Porcuine20 · 28/12/2024 08:09

I’m surprised at all the people defending your mil on here - I’d also be disgusted with her embarrassing your daughter like that. I’d stop telling her anything about your dd - brush off any nosy questions, answer for your dd in a way that protects her privacy if she’s feeling under pressure from mil, and don’t volunteer any information about moods, behaviour, boyfriends etc.
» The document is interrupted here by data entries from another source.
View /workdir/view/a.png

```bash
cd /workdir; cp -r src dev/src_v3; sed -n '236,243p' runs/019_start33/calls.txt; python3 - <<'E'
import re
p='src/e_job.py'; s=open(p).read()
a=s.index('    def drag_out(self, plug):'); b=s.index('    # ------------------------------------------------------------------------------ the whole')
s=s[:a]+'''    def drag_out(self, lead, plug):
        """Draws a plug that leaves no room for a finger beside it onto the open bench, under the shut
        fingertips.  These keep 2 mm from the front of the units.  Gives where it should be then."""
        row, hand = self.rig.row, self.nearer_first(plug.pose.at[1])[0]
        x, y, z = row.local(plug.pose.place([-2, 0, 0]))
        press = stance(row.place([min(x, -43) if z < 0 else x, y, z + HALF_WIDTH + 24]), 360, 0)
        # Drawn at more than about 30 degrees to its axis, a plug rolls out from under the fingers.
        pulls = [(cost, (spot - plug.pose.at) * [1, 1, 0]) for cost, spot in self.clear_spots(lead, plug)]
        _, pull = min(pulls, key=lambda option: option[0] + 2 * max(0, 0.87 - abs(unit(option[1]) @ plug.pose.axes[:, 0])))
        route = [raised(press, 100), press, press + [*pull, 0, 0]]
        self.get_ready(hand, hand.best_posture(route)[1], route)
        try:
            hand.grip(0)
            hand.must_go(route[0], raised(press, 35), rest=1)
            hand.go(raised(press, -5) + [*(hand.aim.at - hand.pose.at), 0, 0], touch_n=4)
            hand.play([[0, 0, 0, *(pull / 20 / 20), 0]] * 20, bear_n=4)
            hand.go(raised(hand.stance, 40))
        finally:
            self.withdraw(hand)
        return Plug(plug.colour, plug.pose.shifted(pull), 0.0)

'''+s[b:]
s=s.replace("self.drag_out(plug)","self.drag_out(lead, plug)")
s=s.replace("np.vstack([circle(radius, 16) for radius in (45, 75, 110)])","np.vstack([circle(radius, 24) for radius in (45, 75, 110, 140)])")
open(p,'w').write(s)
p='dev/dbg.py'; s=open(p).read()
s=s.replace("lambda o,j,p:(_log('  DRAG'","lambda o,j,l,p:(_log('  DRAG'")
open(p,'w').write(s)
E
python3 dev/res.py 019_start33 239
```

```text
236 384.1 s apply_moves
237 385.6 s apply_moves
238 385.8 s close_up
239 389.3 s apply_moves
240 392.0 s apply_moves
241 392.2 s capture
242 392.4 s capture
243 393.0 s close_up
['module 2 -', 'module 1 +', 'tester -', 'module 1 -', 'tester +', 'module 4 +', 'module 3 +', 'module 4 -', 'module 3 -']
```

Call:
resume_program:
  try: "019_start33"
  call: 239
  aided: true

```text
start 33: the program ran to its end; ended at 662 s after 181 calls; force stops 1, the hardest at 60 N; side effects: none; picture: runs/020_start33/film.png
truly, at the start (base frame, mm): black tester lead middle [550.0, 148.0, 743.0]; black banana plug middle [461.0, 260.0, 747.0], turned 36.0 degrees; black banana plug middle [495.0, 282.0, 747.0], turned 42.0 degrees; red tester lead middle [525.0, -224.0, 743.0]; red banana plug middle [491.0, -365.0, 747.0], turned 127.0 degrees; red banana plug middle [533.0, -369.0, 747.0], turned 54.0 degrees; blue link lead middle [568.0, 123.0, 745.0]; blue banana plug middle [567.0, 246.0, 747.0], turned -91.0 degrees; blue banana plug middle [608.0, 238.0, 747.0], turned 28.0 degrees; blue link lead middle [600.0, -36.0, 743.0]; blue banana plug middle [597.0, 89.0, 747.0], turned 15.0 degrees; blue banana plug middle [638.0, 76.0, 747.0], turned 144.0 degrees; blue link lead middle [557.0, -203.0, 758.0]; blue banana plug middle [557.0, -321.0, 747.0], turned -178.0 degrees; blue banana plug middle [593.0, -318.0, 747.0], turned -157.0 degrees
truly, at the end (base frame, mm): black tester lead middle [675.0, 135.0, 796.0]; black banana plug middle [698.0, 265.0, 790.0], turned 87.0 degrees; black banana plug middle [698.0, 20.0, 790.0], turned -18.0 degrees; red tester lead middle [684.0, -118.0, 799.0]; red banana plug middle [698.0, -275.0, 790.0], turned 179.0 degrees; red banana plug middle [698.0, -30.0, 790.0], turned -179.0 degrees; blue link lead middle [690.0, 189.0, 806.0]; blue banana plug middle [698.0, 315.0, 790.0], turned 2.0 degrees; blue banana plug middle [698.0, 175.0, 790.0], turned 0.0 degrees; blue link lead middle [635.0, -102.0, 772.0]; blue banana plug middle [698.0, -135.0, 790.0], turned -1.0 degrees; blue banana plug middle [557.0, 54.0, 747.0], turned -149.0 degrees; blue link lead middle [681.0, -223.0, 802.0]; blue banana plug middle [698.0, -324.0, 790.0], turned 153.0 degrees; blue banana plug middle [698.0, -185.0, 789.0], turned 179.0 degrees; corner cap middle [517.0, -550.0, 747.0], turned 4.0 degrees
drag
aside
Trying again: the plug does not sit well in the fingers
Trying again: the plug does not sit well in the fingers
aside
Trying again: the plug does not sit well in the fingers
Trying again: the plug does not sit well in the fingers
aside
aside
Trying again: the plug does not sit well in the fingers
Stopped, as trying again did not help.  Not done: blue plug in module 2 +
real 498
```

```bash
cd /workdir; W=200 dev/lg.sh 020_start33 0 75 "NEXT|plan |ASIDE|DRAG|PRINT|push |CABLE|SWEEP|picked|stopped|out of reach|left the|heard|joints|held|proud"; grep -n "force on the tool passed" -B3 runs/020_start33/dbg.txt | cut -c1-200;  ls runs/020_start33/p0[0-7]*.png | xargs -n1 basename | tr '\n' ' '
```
Just give her positive stuff - dd is doing well at x subject, has x hobby, has some lovely friends etc and try to steer the conversation away from dd.

Jumell · 28/12/2024 08:30

DefinitelyNotAStepfordWife · 27/12/2024 21:33

He's not her biological dad but has been there since pregnancy and she calls him dad and he loves her the same as our other 2. I will come to his defense that there is a lot of childhood crap involved that makes it so he struggles to say no to his mum and her attention seeking makes it difficult for him and his brother to see through the bs and realise she's just a vile sack of nastiness.

I get you completely OP

I wish I I’d had the guts to say no to my vile, rancid mum!

She even thought 16 yr olds having boyfriends was disgusting

Narrow minded and stupid !

SmileEachDay · 28/12/2024 08:30

BigSilly · 28/12/2024 05:10

You cannot allow a 13 year old to have a boyfriend and then complain about her being sexualised!
Also 13 and 14 year olds are hormones on legs! I think you are very naiive to think they have no sex drive at that age!

Roughly how many 13 year olds do you know?

Mummyoflittledragon · 28/12/2024 09:24

These threads always attract people, who struggle to see that having a boyfriend / girlfriend as a child is an innocent experience for the majority of children.

Mummyoflittledragon · 28/12/2024 09:25

As for your mil op, is it really necessary to cut her out? Are you unable to tell her you’re not ok with what she says and if she continues, you will leave or ask her to leave? It’s much better to put up boundaries rather than going nuclear.

WearyAuldWumman · 28/12/2024 09:42

mathanxiety · 28/12/2024 06:18

Well clearly we grew up in different social environments and had different expectations of school life.

I went to a mixed school where you would never live it down if you turned up to a school disco as a couple or if word got out that you had gone to the cinema with a boy from school.

There were two or three couples in school by age 17/18, all within a certain friendship group.

Really?

My goodness. The concept of having a "boyfriend" was obviously much more innocent at our school.

Livelovebehappy · 28/12/2024 10:29

Lurkingandlearning · 28/12/2024 06:29

Op said it was an innocent, hand holding, situation. Teenagers have always had these kind of relationships. You understand what puberty is, right? They don’t all go beyond hand holding and chaste kissing.

I’d love to know how you would effectively disallow your 13yo child having a boyfriend.

You do know many teens are good at letting their parents see only what they want them to see? Op might see it from the outside as all innocent handholding. Doesnt mean that's actually what's going on. No doubt some teens are very self aware at handling situations, but many arent and cave in to peer pressure or do in the moment silly things. Personally I wouldnt be comfortable with it, but we're all different with our parenting boundaries. And it all would depend on the maturity of your child. Boys especially at 13 aren't very mature at all.

BigSilly · 28/12/2024 11:28

SmileEachDay · 28/12/2024 08:30

Roughly how many 13 year olds do you know?

The onset of periods begins during the final( 5th) stage of puberty at an average age of 12.

SmileEachDay · 28/12/2024 11:31

BigSilly · 28/12/2024 11:28

The onset of periods begins during the final( 5th) stage of puberty at an average age of 12.

That doesn’t answer my question. How many actual 13 year olds do you know?